In Junge/Hübner "Fotografische Chemie" 1989 (5. Edition - VEB Fotokinoverlag Leipzig, an East German Publication), they state about Chlorohydroquinon that it has the same properties as Bromohydroquinon and is "similar to Hydrochinon (see there). For the brown development of papers." No more data is given, and as far as I can reconstruct from Orwo recipes and instructions I have, Chlorohydroquinon was not available in the GDR either, at least not through the official ORWO channels.
The best reference to developing papers seems to be actually Ilford which recommend the original ID-23 for black-brown tones and ID-24 with Chlorohydroquinon for brown to red tones for the Ilford Chlorona paper, a historic Chlorine-Bromide Emulsion paper. After that, I have found nothing.
Chlorohydroquinon and Bromohydroquinon are both available at Sigma Aldrich, Chlorohydroquinon rather unpure 85%, technical grade (aprox. 65 €/100g) and Bromohydorquinon extremely expensive (aprox 65 € per ONE gramm).
I am thinking about giving Chlorohydroquinon a try.

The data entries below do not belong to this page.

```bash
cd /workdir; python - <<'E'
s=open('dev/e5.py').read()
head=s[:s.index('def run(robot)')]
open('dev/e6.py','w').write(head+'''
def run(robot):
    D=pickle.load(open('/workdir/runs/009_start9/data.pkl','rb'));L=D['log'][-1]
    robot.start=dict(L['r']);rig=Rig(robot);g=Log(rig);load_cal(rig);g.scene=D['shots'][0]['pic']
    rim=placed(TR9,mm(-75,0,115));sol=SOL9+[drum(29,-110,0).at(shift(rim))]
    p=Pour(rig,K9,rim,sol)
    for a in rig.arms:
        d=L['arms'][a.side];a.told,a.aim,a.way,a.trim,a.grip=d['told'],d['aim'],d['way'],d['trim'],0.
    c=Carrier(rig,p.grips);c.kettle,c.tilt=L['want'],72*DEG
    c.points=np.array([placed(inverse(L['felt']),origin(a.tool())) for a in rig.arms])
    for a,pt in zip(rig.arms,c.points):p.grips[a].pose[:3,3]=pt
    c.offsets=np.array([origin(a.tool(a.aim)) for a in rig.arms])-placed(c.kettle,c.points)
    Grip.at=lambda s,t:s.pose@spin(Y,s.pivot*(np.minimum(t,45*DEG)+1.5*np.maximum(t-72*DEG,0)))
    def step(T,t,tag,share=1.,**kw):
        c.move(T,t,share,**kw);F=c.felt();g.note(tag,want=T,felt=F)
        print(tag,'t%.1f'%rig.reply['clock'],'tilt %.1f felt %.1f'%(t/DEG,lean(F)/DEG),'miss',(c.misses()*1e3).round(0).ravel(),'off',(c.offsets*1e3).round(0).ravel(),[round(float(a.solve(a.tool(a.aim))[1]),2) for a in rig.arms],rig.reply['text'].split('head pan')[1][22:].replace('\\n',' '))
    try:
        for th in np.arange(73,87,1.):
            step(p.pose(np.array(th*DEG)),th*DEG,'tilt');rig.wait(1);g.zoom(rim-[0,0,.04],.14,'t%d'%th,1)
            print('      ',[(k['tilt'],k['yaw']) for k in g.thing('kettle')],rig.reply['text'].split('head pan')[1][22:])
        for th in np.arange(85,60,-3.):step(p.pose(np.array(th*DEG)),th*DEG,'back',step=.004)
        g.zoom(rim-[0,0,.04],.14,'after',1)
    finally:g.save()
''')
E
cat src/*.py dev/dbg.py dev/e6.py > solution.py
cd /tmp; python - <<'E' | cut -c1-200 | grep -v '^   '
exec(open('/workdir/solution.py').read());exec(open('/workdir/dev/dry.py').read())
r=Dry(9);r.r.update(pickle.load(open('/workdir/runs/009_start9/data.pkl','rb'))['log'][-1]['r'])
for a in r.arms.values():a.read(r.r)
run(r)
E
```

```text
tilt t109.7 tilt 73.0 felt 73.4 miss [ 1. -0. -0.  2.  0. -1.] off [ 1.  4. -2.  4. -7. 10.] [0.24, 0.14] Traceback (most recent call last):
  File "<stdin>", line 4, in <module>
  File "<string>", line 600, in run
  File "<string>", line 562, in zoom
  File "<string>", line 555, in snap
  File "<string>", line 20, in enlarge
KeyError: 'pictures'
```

I know that I will not get any red tones, and that there are not any magic bullets.
The following is the Ilford ID-23 recipe, which I think might work:
0,5 g Metol
6,2 g Chlorohydroquinon
6,2 g Hydroquinon
100 g Sodium sulphite
100 g Sodium carbonate
0,8 g Potassium bromide
Water to make 2 liters
Dilute 1:3 for warm-black tones - Dilute 1:5 for sepia and overexpose aprox. 50%. Development Time approx. 2 min @ 18 degrees centigrade
Would it make sense to modify this recipe to adapt it to modern papers, e.g. increasing bromide a little?
Which paper would you recommend, I have the following available: ORWO BN, Argenta Brom BS, Adox MCP & MCC, Agfa MCP and Ilford MGIV?
Recommended reference developer:
????
Fix: Plain Hypo or will a Ilford Rapid do???
Any other ideas?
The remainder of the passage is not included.